American judge (1916–2011)

Jerome Patrick Troy (December 21, 1916 – August 25, 2011) was an American jurist who served as Judge of the Dorchester District Court from 1962 until he was removed from the bench in 1973.

==Early life==
Troy was born on December 21, 1916, in Rockland, Massachusetts. He worked his way through school and graduated from Boston College in 1939. During World War II, he served as a combat officer in the United States Navy. After the war, he moved to Washington, D.C., where he attended Georgetown Law School and was an officer with the United States Capitol Police. After graduation, he moved to Boston, where he operated a private law practice and was a legal counsel for the Massachusetts Department of Public Health.

Troy was an unsuccessful candidate for Massachusetts Secretary of the Commonwealth in 1948, the Boston City Council in 1950, and the Boston School Committee in 1951. From 1959 to 1961, he served as First Deputy Secretary of the Commonwealth under Joseph D. Ward. In 1960, he served as chairman of Ward's unsuccessful campaign for Governor of Massachusetts.

==Judicial career==
On December 27, 1962, Troy was appointed presiding Judge of the Dorchester District Court by Governor John Volpe four minutes before the outgoing Governor's deadline for nominations.
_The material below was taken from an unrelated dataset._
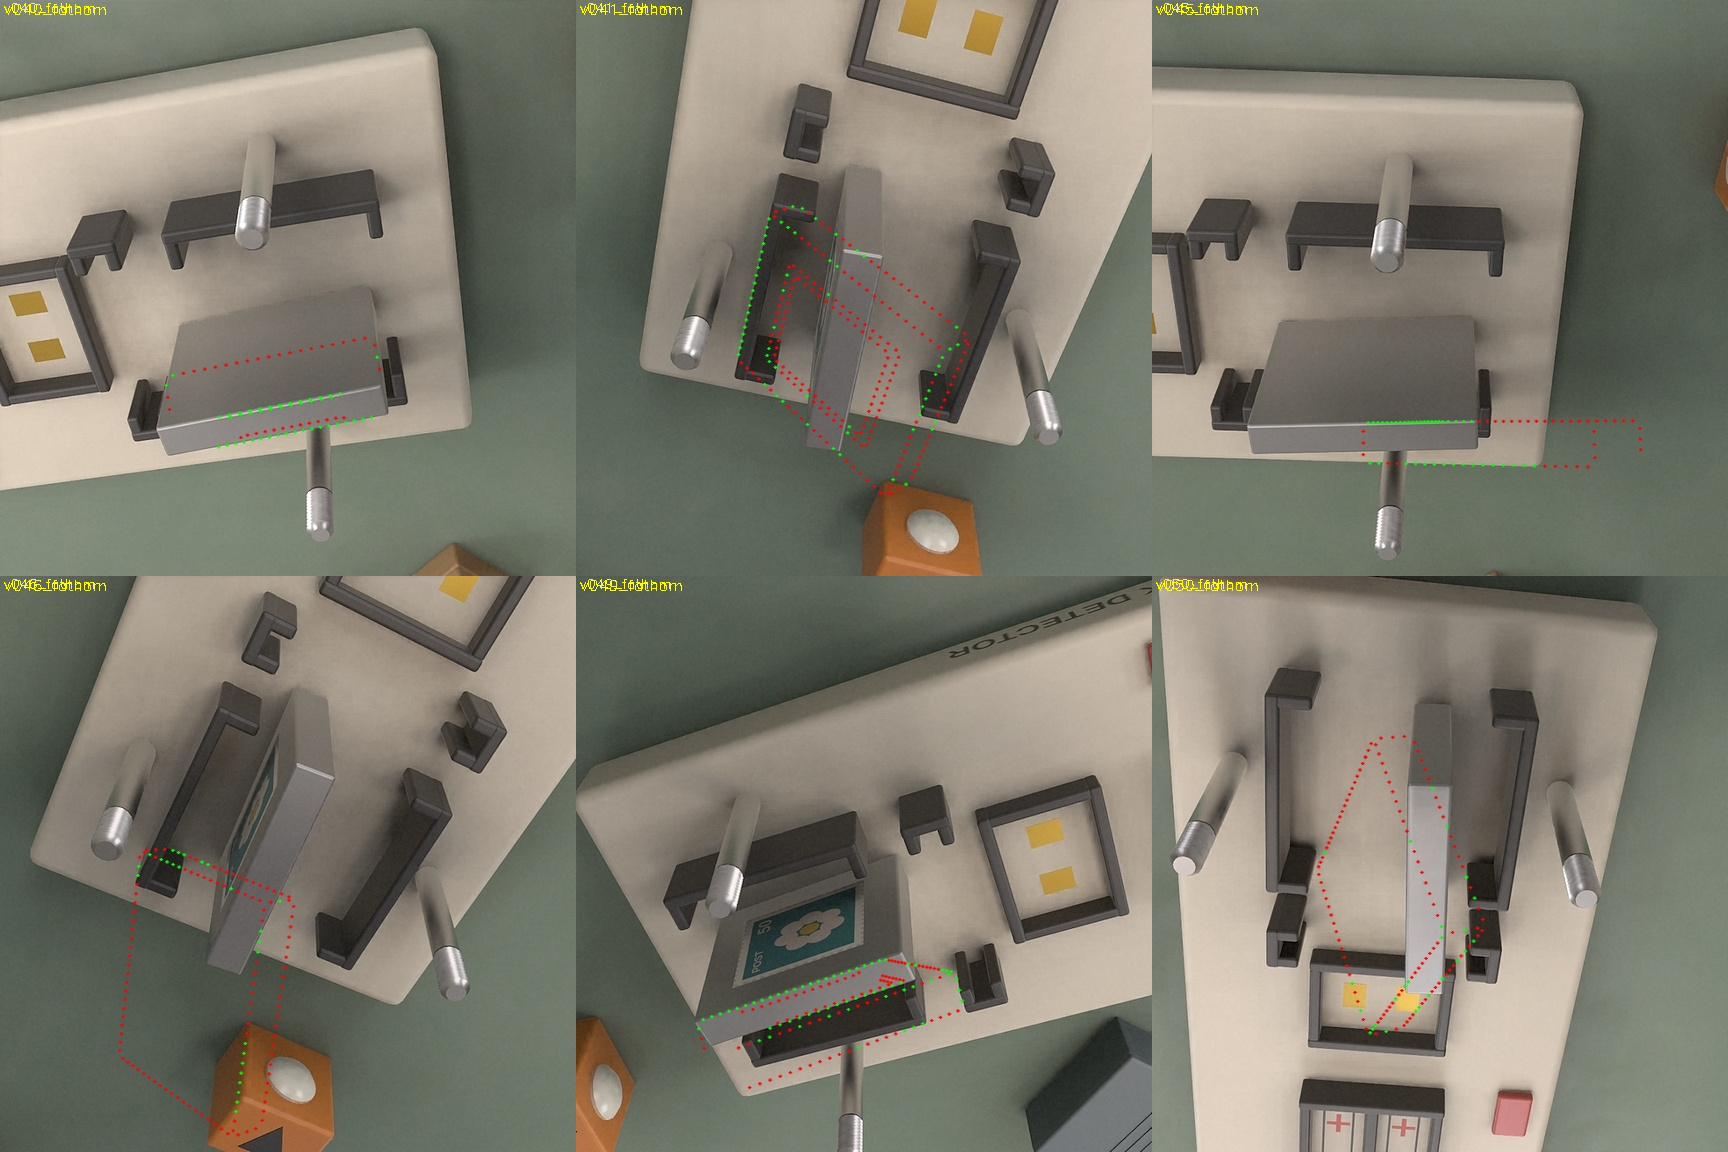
Volpe's appointment of his previous Democratic opponent's campaign manager was seen as a move to appease the Democratic members of the Massachusetts Governor's Council, specifically Patrick J. McDonough.

===Complaints from The People First===
In 1971, The People First, a Dorchester community group, began a drive to remove Troy from the bench. On February 4, 1972, a judge of the United States District Court ruled that Troy's practice of ordering female welfare recipients to swear out non-support complaints against their husbands or fathers of their children was "coercive and intimidating" and denied the men due process under the 14th Amendment by putting them on trial. That same year, a three-judge panel found that Troy showed discrimination against persons involved in non-support and illegitimacy cases, held defendants in jail without bail in cases that "did not warrant this result", issued bails in a number of cases that were "clearly excessive", gave "frequently excessive" suspended sentences, failed to advise defendants of their right to counsel, failed to notify defendants of their right to obtain an immediate review of their bail order, that his court did not have a "reliable, consistent" record-keeping system, and his records contained "irregular entries...made long after the fact and for some self-serving purpose". The panel recommended that the Massachusetts Supreme Judicial Court appoint a special administrator to take over management of the Dorchester District Court but did not recommend any discipline against Troy.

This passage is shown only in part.